В то же время исчезновение такого большого количества мужчин позволило оставшимся женщинам расширить сферу деятельности. Там, где раньше мужчины торговали скотом, кожей и зерном, теперь стояли их жены, сестры и дочери. Они продавали рыбу и пирожки, и за прилавком в мясной лавке тоже нередко можно было увидеть женщину. Только лица у них стали более суровыми по сравнению с теми, что я помнил до войны, а тела — более костлявыми. Покупателей на рынке в Уолшеме было полно, хотя в целом он был довольно скудным, не то что крупные рынки в Кингс-Линн и Норидже.
Нам пришлось остановиться на узкой улочке, запруженной повозками, которые следовали на главную рыночную площадь. Предстоящая встреча с Мэйноном и Резерфордом лишь отчасти занимала мои мысли; гораздо больше меня беспокоил вопрос, где найти хорошего доктора, а не очередного шарлатана без диплома, использующего один и тот же порошок для лечения ран, ожогов, нервных припадков и желудочной язвы. Но я слишком долго отсутствовал.

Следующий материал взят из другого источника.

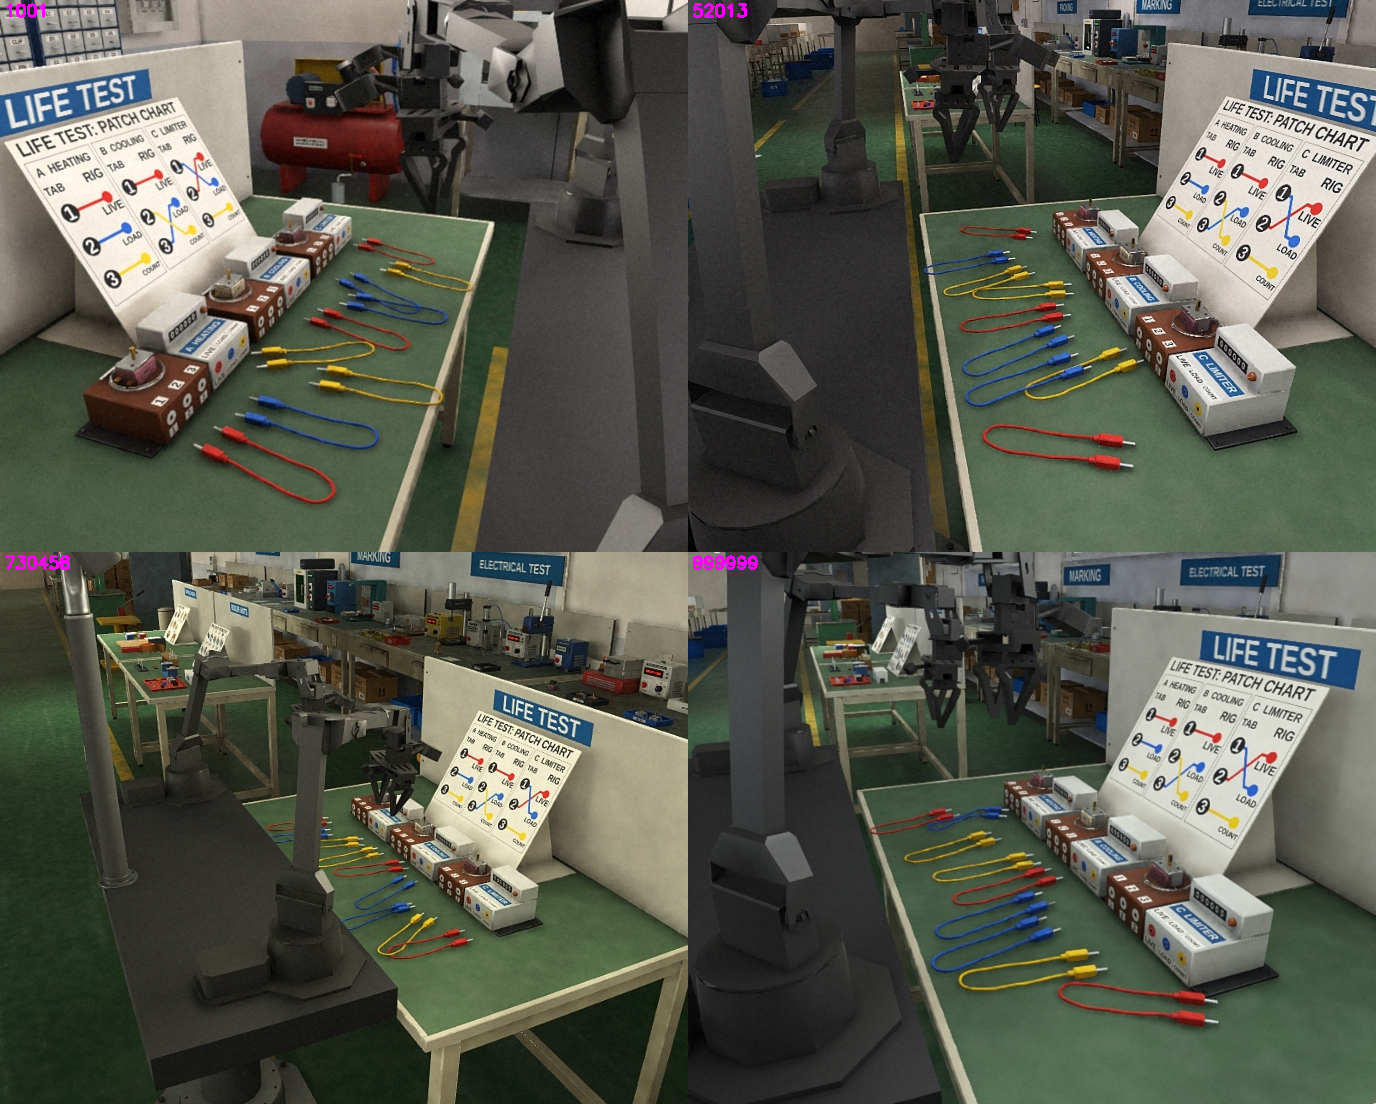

Последний раз я был в Уолшеме юнцом, которого гораздо больше интересовали пышные формы шествующей за покупками служанки, чем торопливо шагающий по тротуару человек ученой наружности с седыми волосами и очками на носу.
Любой из двухэтажных домишек неподалеку от городской ратуши и здания суда мог принадлежать врачу. Но, увы, никаких вывесок на домах не было, так что оставалось только гадать. Придется расспросить местных жителей на рынке либо поинтересоваться в самой ратуше или в суде. Не менее, чем поиск самого врача, меня беспокоила плата, которую он запросит за свои услуги.